Toute la spécificité de notre travail, lors des consultations tient à ce que nous avons une population qui s’adresse à ce service là, d’accès aisé, lié à leur lieu d’études. Cela ne donne pas une orientation du travail fondamentalement différente de celle des services de soin, puisque les problèmes des étudiants et leurs demandes sont semblables. Par contre, puisque nous voyons beaucoup d’étudiants qui n’iraient pas dans un service de soin ou dans un lieu extérieur à l’université, nous avons plus affaire à toute la pensée qui se présente comme celle de l’Autre, la pensée des parents et de la culture ou celle des psychologues, les idées toutes faites qui permettent à l’individu de se représenter ce qui lui arrive mais ne passent pas par le détour de ce qu’il est réellement, que lui seul peut dire.

Ce qu’il est réellement, ça se manifeste par ce qu’il pense, consciemment et inconsciemment, et par ce qu’il fait, volontairement ou quand ça lui échappe, ou par son inhibition à faire ce qu’il souhaite. Et la part de ce qu’il est mais qu’il trouve aberrant constitue ses symptômes. En parler, c’est reconnaître une existence qui angoisse. Alors, l’espoir qui permet d’en parler, c’est que celui à qui on s’adresse saura faire ou dire ce qu’il faut pour que ça disparaisse.

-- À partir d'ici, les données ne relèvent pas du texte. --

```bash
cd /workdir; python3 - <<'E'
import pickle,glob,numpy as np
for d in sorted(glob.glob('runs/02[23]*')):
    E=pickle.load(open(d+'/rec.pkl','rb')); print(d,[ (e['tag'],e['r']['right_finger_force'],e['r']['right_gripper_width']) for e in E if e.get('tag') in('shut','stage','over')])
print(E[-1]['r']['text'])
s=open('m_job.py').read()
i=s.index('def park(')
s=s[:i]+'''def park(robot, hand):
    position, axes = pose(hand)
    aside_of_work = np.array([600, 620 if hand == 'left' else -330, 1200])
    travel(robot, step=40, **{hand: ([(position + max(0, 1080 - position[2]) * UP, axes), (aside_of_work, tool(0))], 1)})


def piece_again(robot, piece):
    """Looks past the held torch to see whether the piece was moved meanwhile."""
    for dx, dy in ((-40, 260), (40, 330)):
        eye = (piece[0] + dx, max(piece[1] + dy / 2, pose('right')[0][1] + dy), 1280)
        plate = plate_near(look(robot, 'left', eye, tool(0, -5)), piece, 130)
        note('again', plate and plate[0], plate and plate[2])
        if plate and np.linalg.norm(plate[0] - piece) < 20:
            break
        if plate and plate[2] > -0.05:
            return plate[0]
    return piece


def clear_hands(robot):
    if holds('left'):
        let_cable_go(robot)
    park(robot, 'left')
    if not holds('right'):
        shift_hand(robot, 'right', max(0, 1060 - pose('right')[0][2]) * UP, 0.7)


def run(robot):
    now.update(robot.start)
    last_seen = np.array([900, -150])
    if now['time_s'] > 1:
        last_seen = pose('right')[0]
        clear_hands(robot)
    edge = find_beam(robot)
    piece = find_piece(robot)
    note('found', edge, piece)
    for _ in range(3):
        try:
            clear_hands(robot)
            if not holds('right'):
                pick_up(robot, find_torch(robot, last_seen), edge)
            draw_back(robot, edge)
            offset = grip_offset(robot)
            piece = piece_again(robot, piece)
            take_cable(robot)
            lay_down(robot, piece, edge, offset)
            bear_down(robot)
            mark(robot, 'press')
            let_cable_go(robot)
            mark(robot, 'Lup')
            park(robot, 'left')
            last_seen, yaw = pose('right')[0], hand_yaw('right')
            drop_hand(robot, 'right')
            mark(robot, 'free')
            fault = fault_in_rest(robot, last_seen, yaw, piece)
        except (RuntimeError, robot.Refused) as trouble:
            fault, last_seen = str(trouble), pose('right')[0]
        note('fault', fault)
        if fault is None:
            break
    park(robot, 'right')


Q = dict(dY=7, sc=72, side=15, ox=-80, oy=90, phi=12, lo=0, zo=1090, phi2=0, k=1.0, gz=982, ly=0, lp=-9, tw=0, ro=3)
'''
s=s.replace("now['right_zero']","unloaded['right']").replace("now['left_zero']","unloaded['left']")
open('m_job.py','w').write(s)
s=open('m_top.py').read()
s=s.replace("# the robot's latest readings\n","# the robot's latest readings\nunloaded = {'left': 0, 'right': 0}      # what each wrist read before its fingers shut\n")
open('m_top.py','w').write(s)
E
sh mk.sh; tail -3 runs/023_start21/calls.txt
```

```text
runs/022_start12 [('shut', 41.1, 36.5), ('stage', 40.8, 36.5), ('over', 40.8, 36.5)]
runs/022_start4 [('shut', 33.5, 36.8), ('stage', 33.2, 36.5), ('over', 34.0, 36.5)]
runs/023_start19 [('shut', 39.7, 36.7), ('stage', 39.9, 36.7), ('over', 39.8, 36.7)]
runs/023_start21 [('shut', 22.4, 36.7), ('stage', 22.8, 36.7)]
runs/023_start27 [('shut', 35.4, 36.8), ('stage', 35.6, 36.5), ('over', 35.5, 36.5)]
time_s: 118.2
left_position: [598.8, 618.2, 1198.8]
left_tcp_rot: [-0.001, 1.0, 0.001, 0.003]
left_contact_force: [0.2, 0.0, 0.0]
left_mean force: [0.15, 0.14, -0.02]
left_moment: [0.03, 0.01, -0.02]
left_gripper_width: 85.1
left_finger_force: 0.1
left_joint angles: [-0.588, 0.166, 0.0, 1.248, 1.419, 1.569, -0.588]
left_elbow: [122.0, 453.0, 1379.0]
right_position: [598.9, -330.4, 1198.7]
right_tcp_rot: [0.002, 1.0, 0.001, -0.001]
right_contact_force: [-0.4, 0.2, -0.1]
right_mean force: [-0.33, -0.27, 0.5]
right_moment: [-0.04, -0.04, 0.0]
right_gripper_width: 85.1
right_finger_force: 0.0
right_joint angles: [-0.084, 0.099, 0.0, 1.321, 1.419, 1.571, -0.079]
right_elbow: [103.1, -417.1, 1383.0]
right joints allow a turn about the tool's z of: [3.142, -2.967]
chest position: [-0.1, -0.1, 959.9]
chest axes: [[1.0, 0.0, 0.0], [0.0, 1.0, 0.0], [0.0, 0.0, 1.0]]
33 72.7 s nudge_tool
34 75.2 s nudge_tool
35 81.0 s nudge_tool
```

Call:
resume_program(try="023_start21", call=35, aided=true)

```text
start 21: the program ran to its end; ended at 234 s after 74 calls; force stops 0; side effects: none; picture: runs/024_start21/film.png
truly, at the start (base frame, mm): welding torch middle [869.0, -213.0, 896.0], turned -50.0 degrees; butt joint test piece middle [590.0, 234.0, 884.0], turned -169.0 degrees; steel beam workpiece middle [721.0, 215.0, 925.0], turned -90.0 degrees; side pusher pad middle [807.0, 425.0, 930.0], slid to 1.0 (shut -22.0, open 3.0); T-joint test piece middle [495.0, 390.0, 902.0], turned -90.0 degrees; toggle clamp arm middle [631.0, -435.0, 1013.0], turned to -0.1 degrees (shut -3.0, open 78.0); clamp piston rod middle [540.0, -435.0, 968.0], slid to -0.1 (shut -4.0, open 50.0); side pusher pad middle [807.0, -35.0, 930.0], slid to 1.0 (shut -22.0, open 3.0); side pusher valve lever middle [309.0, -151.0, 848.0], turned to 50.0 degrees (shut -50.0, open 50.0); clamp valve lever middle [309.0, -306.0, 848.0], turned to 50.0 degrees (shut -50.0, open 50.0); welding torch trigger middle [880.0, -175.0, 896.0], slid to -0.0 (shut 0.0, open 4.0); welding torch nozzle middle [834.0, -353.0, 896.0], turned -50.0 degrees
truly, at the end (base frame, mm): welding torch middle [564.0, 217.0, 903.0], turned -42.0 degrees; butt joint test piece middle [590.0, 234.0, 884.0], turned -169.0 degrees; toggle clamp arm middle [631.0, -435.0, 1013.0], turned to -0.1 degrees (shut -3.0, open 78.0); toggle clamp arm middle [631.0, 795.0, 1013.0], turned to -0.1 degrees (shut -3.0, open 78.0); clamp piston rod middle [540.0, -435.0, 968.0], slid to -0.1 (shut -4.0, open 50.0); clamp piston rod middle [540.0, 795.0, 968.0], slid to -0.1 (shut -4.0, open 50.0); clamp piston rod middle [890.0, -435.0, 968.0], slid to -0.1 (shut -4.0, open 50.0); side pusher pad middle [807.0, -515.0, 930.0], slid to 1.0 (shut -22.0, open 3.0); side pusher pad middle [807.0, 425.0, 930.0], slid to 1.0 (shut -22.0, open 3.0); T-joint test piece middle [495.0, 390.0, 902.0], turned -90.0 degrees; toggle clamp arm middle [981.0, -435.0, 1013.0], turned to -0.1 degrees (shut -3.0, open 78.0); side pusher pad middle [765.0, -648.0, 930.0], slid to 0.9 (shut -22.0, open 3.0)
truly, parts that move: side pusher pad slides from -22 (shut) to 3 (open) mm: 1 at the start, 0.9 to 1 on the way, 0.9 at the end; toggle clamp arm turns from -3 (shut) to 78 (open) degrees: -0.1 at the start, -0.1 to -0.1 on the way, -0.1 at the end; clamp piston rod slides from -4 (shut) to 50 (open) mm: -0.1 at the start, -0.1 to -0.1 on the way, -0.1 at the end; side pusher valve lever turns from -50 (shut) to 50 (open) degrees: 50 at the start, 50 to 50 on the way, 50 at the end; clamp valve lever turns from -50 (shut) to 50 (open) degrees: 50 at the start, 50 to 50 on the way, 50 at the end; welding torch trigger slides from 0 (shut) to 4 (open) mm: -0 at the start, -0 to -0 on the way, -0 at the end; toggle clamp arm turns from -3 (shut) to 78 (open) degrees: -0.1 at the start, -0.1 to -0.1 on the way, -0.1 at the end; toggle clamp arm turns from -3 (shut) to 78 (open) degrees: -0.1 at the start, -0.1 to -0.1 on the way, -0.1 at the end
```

Pour certains, le seul fait d’avoir vérifié lors d’une consultation qu’il y a quelqu’un en qui ils ont confiance pour les aider suffit à calmer la spirale de leur angoisse. Certains même peuvent ne pas venir si quelqu’un en qui ils ont vraiment confiance leur assure que ce serait possible. Cela constitue un premier effet de prévention, une réassurance qui a un effet limité, bénéfique sur la dynamique des troubles, mais pas sur leur structure, comme n’importe quel savoir supposé bénéfique peut le faire. Tant qu’il y a une adresse, le sujet n’a pas besoin d’en savoir plus. C’est l’autre qui doit savoir et proposer ses services.

Dans notre société, les psy sont de plus en plus ceux appelés à remplir ces fonctions que les autres sociétés déléguaient à la magie et à la religion, lorsque l’éducation montrait ses limites.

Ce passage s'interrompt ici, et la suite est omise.